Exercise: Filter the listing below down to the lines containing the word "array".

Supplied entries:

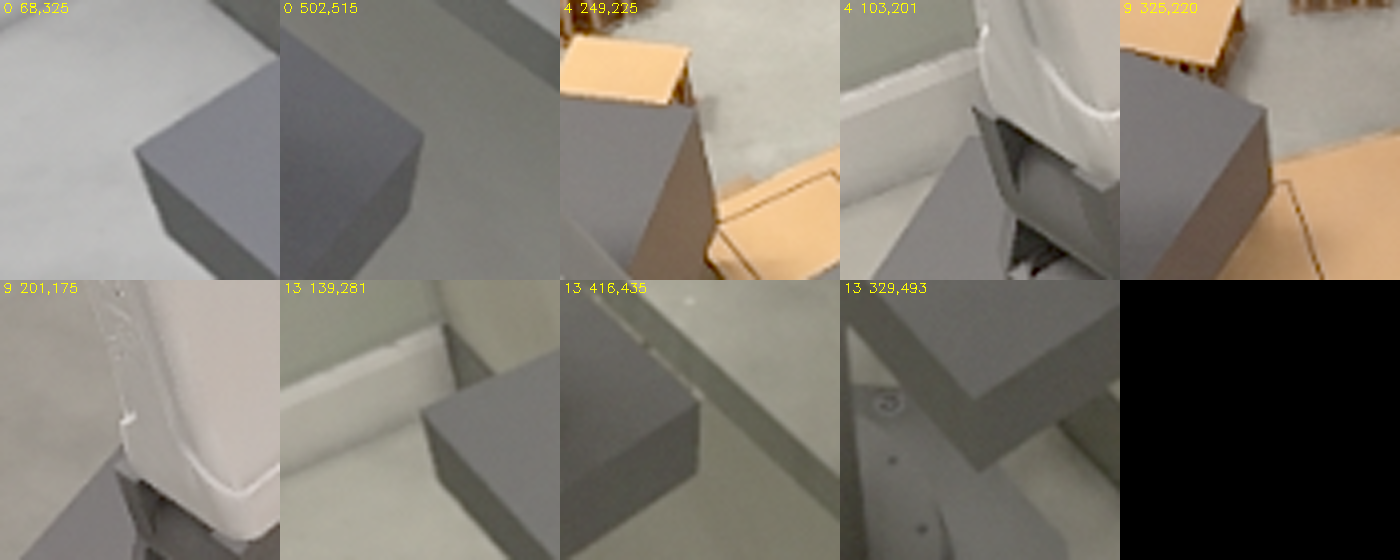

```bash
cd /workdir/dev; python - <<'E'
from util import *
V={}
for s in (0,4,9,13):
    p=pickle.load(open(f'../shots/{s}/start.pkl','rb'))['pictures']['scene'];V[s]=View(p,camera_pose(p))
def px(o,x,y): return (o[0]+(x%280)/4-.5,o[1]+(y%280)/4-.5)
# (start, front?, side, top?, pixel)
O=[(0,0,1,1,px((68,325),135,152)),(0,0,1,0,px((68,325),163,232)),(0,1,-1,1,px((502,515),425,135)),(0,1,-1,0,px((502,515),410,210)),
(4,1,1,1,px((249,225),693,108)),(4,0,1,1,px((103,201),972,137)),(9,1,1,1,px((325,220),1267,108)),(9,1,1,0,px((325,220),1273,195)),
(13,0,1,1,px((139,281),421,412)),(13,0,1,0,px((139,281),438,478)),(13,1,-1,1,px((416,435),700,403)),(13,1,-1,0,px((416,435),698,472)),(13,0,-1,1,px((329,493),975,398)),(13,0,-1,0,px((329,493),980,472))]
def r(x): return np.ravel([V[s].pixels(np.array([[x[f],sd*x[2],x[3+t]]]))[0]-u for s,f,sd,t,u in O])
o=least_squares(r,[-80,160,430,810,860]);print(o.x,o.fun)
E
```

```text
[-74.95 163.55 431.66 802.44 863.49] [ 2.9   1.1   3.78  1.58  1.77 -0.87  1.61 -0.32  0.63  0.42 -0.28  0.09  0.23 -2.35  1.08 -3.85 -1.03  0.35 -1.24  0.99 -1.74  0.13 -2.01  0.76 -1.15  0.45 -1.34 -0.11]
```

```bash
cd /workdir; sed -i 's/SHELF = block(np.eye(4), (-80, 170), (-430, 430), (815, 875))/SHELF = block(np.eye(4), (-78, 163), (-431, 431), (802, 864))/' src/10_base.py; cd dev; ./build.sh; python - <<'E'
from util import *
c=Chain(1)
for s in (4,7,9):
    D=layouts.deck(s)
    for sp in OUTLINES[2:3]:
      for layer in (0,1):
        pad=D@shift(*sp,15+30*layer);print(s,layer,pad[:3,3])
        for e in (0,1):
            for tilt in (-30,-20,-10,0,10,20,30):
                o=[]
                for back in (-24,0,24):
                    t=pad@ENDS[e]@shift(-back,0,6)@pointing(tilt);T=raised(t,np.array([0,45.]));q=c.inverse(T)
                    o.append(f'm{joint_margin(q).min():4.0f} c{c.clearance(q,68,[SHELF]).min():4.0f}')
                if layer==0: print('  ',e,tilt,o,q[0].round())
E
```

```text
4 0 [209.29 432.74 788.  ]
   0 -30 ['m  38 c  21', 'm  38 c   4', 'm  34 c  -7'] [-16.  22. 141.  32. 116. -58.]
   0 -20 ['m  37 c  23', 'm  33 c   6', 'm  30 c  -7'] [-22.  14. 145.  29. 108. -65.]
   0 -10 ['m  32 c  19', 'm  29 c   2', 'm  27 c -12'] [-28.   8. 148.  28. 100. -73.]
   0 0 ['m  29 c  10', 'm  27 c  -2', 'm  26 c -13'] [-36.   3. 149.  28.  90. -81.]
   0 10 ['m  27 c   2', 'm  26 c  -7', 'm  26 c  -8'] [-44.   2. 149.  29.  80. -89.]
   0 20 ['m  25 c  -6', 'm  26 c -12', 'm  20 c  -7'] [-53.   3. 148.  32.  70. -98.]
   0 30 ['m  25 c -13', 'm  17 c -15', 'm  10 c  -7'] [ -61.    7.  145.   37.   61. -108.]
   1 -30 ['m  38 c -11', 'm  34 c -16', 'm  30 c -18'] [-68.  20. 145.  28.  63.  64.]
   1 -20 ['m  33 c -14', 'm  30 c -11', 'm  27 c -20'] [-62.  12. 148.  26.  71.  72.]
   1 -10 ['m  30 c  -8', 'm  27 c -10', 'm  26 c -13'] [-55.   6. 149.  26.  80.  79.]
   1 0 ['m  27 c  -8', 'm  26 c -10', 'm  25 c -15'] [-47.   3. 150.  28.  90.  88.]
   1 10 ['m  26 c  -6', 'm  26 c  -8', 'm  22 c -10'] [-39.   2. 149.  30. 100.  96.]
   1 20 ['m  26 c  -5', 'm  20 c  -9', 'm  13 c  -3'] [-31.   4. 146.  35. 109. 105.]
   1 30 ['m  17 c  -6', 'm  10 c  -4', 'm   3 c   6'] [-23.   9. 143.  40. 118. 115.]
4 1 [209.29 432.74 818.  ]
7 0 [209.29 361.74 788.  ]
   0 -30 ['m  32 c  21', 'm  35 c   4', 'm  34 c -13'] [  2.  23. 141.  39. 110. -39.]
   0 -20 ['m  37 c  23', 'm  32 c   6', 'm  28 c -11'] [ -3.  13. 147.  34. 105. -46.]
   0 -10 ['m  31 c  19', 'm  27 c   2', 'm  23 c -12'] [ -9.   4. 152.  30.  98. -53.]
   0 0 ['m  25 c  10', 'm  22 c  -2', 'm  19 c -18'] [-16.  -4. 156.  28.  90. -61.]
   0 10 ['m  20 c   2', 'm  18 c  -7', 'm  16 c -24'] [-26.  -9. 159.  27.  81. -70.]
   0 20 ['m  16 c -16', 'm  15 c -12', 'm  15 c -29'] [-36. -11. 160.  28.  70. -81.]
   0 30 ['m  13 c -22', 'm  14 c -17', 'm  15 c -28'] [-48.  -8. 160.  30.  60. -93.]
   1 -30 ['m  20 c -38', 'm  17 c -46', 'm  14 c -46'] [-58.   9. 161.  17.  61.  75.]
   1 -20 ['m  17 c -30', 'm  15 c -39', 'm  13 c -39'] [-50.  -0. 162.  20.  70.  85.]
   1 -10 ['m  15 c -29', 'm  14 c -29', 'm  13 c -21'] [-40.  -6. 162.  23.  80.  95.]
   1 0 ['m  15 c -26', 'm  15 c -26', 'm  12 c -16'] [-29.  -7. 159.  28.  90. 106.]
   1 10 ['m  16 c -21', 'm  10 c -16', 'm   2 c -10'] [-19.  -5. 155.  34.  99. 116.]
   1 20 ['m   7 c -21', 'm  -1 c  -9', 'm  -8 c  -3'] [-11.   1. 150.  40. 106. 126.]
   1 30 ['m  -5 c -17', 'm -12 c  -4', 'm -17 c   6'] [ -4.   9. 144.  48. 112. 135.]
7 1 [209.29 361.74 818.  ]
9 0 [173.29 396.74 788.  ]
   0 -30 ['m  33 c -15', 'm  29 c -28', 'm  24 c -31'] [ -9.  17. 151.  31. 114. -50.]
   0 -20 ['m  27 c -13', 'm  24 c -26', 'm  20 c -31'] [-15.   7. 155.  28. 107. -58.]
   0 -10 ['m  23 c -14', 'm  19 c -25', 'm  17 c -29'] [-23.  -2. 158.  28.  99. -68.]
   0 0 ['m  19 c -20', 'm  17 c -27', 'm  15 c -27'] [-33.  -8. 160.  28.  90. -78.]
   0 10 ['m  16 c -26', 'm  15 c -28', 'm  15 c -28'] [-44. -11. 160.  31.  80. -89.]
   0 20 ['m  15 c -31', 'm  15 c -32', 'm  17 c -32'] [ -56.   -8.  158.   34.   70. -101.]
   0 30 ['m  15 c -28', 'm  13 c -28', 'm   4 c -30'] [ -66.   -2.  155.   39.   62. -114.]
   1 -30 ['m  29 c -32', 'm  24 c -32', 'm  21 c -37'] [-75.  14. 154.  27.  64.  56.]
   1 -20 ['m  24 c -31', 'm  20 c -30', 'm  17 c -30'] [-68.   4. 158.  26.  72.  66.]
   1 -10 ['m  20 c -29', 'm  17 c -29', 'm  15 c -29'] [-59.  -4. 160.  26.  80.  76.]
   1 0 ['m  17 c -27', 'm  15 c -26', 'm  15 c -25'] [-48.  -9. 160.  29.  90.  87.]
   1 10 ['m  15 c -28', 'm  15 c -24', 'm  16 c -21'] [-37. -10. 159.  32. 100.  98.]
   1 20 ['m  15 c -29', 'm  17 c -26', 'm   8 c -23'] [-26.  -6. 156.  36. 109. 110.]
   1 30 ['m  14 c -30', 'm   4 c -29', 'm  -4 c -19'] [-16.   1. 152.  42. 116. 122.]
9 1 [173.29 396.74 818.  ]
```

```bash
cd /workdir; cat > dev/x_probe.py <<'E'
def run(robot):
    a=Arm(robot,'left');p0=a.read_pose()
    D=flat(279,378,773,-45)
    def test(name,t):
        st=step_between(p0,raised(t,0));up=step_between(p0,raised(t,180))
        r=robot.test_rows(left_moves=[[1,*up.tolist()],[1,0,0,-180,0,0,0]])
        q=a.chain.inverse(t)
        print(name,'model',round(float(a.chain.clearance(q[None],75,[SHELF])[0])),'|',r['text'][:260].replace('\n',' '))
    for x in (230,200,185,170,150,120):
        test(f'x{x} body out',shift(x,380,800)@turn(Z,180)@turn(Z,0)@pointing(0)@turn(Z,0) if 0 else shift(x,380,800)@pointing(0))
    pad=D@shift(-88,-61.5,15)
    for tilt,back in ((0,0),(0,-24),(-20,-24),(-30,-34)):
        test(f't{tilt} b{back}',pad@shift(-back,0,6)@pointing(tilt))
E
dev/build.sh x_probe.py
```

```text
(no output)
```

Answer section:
def r(x): return np.ravel([V[s].pixels(np.array([[x[f],sd*x[2],x[3+t]]]))[0]-u for s,f,sd,t,u in O])
                    t=pad@ENDS[e]@shift(-back,0,6)@pointing(tilt);T=raised(t,np.array([0,45.]));q=c.inverse(T)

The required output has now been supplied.